Weaken. The correct answer choice is (E)

The prediction presented here is a simple one: that if oil prices fall by half, then gasoline prices will fall by half. The question stem which follows requires us to find the answer choice which calls this prediction into question. The correct answer will give reason to doubt the associated fall in gas prices.

Answer choice (A): A reduced use of gasoline by “some” consumers would not help to refute the prediction that falling oil prices would be accompanied by proportionate falling gas prices, so this answer choice is incorrect.

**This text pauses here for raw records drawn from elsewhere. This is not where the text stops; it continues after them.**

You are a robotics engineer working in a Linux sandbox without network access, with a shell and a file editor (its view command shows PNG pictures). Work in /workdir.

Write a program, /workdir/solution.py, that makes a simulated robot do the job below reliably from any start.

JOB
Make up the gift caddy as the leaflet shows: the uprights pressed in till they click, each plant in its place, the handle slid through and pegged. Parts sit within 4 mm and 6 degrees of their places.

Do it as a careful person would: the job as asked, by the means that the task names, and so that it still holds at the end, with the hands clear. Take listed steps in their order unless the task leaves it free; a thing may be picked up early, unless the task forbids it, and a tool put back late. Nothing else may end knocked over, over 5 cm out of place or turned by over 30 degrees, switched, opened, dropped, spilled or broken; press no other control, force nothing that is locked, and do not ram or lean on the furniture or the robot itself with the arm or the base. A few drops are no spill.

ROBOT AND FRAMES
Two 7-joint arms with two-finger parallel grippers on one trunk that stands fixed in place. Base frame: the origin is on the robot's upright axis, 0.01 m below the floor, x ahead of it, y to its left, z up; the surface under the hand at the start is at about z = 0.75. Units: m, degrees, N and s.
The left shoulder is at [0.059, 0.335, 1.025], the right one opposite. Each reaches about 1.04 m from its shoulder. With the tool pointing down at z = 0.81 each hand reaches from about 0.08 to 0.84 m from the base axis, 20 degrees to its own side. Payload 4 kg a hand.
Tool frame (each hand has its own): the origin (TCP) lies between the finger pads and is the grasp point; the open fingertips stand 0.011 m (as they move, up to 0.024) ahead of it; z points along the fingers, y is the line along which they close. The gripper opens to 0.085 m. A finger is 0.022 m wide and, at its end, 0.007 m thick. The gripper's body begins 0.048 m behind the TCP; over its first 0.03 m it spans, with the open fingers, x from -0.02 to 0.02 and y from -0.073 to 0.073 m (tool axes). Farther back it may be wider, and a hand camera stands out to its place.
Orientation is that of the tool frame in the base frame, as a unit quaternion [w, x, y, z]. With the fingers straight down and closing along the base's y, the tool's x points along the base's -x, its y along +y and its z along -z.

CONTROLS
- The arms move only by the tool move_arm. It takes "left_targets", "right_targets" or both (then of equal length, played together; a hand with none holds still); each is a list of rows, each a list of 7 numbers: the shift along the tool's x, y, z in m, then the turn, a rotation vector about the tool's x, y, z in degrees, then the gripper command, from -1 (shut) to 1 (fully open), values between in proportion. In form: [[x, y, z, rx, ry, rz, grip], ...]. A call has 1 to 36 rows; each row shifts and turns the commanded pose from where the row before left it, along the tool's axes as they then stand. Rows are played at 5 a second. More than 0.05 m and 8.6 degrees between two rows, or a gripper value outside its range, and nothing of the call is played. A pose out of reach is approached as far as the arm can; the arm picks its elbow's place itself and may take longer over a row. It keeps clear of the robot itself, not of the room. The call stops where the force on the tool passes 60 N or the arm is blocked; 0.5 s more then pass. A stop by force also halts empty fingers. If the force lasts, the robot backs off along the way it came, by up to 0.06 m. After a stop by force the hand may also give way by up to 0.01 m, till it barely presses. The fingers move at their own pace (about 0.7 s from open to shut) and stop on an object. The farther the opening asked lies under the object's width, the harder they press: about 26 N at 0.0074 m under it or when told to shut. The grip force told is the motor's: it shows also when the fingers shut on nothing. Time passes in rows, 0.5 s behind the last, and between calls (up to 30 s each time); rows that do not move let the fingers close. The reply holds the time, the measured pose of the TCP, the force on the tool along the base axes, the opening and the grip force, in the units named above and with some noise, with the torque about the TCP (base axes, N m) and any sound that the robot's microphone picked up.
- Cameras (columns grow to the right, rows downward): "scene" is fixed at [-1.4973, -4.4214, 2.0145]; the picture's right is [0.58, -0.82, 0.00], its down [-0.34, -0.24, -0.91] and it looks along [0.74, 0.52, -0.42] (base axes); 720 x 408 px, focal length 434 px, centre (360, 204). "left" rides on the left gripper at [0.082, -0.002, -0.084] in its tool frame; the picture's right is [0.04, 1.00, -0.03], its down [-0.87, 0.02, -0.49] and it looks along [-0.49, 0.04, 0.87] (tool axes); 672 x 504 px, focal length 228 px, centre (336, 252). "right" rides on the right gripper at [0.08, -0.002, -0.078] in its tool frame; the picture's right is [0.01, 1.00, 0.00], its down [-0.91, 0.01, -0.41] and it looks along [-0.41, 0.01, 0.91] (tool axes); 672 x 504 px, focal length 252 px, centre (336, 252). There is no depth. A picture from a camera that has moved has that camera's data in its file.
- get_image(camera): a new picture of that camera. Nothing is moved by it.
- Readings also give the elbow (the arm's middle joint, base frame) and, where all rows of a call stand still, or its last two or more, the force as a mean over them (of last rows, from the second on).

Answer choice (B): This choice would actually strengthen the argument in the stimulus, ruling out one factor that might throw off the proportionality between oil prices and gas prices. That is, if we can count on the gas makers to avoid increasing their profit margins, then it seems more likely that a drop in oil prices would be accompanies by a proportionate drop in gas prices.

Answer choice (C): The presence of a competitive gas market would not refute the prediction made in the stimulus. In fact, this choice strengthens the argument: if many gas companies are competing, then this increases the likelihood that a drop in oil prices would translate into a similar drop in gas prices (rather than an increase in gas makers’ profits, for example).

Answer choice (D): The information presented in this choice is extremely vague, and fails to refute the prediction presented in the stimulus. Basically, this information give us no reason to question the argument that a 50% drop in oil prices will be accompanied by a 50% drop in gas prices.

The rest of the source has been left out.